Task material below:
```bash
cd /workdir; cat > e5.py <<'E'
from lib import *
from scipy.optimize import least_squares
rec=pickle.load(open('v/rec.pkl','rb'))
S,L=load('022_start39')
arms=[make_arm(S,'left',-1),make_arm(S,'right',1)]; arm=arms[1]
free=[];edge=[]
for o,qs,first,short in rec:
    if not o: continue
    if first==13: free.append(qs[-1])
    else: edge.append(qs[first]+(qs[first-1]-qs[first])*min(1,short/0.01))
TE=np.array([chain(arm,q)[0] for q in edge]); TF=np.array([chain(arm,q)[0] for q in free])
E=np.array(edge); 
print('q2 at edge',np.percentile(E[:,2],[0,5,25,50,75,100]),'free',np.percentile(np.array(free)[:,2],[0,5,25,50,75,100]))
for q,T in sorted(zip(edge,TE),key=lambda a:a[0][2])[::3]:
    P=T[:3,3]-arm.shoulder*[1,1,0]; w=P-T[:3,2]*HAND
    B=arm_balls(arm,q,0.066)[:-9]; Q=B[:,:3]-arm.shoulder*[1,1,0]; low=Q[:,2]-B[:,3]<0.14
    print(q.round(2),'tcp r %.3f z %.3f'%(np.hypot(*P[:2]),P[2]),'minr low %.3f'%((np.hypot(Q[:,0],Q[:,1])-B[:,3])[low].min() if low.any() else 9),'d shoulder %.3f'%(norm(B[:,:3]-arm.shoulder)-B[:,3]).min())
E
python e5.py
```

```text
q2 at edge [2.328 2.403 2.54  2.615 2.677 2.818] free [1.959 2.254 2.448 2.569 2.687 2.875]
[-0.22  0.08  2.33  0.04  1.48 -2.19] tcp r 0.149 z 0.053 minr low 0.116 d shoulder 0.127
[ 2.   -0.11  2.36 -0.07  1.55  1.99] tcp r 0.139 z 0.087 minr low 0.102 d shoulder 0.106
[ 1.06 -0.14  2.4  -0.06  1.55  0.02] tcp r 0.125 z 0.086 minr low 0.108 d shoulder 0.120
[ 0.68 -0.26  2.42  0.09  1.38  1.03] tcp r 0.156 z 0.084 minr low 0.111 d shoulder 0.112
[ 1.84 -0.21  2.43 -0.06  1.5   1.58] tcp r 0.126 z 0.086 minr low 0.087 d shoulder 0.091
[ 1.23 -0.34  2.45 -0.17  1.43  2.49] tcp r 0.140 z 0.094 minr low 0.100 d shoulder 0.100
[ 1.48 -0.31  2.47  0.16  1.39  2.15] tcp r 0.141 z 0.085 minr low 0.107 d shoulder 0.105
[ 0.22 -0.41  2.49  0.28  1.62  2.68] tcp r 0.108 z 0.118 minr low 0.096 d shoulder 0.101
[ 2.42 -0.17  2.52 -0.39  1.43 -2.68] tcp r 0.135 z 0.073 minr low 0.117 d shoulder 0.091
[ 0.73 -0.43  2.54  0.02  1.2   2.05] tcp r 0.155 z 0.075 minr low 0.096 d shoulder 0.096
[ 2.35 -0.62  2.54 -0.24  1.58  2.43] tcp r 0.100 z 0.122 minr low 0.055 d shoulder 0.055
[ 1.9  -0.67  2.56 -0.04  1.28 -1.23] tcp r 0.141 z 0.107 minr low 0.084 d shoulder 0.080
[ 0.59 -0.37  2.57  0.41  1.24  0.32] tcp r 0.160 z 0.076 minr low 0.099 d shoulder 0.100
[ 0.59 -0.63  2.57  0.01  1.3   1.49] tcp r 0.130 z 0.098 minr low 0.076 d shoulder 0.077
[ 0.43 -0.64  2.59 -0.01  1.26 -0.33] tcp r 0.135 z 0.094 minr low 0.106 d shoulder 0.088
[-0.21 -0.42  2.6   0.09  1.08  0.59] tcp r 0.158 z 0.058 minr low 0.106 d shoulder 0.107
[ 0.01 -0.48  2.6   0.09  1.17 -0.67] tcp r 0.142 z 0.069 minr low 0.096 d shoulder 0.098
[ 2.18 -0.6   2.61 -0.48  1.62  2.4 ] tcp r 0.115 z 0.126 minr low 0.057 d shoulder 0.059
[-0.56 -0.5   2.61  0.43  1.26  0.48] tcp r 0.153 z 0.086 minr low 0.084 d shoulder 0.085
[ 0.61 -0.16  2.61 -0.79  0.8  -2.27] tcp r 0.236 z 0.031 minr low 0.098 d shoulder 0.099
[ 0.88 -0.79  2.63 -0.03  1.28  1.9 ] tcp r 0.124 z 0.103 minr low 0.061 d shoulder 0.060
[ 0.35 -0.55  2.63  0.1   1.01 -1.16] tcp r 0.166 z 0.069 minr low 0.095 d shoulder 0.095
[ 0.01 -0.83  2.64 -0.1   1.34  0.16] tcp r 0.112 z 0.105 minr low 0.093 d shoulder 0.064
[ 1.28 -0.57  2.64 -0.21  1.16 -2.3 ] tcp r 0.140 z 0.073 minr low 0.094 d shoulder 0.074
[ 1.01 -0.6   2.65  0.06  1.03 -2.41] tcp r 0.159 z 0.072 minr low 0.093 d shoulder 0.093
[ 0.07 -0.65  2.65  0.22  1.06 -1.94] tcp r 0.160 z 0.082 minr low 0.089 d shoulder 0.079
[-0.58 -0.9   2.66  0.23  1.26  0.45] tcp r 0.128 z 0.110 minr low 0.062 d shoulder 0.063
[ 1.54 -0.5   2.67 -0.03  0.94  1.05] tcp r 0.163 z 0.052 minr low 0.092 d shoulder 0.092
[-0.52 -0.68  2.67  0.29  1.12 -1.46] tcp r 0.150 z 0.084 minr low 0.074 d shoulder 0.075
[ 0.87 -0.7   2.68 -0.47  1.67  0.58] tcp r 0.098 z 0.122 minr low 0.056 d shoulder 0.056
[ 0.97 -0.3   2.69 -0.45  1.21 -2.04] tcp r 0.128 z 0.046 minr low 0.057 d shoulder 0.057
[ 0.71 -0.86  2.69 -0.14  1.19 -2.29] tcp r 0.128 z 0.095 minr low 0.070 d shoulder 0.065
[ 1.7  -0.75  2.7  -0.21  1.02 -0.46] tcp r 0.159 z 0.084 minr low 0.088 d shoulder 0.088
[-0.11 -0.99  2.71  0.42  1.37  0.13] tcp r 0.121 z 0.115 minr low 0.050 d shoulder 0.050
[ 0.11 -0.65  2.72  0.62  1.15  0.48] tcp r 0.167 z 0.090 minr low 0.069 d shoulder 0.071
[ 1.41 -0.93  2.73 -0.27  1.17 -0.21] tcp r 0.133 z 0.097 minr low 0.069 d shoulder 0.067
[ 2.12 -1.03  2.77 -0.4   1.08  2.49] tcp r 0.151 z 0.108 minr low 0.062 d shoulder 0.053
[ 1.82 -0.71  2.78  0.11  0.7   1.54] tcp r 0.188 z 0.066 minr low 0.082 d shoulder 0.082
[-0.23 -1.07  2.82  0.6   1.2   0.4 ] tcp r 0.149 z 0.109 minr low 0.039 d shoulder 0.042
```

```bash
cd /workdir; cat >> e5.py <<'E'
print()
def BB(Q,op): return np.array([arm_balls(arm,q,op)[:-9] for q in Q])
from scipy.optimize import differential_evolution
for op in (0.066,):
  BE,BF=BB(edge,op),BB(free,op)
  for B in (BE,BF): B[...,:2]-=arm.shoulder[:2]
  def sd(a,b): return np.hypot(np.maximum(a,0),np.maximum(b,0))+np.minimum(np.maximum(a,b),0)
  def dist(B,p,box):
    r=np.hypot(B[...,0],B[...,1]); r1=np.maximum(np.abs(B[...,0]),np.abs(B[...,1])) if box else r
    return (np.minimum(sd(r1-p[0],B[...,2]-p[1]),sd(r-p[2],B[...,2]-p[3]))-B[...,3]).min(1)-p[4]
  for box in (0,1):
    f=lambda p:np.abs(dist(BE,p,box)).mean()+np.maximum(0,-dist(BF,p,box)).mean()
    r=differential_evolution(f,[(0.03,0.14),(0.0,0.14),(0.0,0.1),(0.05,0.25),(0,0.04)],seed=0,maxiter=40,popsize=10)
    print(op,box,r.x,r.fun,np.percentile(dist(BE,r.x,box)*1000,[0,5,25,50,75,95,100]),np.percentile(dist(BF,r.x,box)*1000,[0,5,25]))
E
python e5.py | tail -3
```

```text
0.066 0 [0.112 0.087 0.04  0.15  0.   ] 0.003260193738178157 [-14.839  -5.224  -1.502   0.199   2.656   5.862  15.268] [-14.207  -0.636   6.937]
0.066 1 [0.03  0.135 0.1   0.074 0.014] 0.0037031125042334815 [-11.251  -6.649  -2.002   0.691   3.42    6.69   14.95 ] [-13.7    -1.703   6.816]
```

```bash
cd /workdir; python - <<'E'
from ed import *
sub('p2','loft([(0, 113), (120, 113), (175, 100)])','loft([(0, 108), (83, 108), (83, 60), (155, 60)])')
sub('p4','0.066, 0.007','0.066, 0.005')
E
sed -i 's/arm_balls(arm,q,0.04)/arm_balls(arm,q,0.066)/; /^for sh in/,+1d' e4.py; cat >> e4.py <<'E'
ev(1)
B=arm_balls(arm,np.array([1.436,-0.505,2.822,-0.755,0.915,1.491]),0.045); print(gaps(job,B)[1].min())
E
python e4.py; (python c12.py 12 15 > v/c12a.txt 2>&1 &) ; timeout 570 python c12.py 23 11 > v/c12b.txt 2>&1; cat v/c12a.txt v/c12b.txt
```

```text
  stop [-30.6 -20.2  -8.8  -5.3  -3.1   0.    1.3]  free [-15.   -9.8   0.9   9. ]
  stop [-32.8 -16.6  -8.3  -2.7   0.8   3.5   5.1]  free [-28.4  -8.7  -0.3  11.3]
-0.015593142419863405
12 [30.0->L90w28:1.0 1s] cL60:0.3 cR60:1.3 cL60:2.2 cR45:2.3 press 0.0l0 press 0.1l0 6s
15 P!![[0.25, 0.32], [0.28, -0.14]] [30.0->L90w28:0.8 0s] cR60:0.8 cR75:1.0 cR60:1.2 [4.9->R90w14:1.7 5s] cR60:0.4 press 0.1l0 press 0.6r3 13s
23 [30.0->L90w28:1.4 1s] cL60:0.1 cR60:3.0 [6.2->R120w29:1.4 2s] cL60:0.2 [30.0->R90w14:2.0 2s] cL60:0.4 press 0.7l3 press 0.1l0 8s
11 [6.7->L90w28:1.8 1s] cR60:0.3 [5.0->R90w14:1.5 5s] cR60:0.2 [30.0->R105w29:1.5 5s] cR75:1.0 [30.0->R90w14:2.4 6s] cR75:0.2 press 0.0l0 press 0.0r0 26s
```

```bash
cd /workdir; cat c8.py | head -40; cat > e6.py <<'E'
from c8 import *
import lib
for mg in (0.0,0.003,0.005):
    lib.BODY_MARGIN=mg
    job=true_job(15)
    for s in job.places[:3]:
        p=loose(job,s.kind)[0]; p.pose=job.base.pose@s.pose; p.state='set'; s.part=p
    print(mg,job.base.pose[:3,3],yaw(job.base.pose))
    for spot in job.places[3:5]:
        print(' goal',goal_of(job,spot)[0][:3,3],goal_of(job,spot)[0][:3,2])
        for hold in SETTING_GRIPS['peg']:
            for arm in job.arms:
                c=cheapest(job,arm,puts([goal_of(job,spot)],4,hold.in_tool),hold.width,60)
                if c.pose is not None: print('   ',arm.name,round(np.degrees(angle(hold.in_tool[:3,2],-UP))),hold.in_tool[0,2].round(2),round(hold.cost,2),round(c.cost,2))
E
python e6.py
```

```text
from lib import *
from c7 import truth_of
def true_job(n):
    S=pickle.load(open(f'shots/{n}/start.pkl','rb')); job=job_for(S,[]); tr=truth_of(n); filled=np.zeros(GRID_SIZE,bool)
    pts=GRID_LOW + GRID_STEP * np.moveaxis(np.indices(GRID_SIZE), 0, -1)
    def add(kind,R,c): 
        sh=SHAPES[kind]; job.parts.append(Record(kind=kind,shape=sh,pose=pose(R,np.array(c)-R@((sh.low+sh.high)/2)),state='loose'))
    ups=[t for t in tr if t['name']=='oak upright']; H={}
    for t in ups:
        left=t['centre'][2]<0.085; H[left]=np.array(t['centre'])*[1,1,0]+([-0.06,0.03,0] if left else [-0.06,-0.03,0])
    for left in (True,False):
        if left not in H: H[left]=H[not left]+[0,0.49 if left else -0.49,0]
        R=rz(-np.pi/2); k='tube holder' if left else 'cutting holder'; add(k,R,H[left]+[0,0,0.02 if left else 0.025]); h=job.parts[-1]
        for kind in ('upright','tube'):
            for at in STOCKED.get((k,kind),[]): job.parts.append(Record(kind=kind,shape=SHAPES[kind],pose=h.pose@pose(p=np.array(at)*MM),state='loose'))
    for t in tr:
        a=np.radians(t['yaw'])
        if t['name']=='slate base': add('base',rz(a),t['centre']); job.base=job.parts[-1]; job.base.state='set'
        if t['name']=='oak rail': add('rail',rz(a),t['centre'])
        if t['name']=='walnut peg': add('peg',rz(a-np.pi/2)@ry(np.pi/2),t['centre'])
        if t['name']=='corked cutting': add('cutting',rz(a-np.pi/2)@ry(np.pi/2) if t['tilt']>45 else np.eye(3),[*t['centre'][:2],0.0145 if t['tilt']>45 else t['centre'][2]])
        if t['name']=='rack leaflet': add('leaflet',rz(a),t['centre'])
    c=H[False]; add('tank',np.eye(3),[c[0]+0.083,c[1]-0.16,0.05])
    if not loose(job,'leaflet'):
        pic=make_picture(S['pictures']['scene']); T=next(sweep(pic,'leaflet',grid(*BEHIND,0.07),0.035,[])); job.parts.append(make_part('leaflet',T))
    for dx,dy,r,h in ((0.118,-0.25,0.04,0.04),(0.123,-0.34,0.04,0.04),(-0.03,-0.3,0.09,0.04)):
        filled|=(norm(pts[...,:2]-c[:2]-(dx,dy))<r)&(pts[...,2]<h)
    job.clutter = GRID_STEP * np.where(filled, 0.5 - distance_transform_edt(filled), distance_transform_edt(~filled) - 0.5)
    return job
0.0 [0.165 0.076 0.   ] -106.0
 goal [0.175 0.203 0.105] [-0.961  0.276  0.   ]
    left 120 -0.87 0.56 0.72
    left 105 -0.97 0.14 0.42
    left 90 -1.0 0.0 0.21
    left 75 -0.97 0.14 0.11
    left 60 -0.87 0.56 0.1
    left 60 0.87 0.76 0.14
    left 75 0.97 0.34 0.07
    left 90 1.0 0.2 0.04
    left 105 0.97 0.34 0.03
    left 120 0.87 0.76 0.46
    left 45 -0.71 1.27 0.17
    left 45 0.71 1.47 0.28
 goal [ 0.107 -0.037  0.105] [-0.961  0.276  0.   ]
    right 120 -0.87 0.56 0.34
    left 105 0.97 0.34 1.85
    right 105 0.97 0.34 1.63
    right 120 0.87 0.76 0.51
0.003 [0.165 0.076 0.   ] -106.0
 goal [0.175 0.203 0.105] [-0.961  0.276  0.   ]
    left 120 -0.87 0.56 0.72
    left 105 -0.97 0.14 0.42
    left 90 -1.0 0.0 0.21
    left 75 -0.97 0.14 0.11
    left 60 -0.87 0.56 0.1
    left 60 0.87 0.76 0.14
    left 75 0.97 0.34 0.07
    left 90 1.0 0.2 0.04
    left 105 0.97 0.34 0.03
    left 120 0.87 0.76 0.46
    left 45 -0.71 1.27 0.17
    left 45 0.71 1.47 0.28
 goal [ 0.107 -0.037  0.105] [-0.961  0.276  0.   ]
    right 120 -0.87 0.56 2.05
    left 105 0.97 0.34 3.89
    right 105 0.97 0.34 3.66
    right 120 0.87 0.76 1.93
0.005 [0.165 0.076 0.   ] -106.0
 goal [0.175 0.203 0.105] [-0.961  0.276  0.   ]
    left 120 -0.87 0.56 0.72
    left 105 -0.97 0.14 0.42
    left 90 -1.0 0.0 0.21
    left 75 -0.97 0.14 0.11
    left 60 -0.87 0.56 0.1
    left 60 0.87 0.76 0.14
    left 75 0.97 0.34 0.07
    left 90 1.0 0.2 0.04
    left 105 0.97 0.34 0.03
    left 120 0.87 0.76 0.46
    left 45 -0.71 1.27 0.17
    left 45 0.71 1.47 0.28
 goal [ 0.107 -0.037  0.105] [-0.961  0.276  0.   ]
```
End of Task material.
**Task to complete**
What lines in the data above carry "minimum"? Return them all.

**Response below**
  def sd(a,b): return np.hypot(np.maximum(a,0),np.maximum(b,0))+np.minimum(np.maximum(a,b),0)
    return (np.minimum(sd(r1-p[0],B[...,2]-p[1]),sd(r-p[2],B[...,2]-p[3]))-B[...,3]).min(1)-p[4]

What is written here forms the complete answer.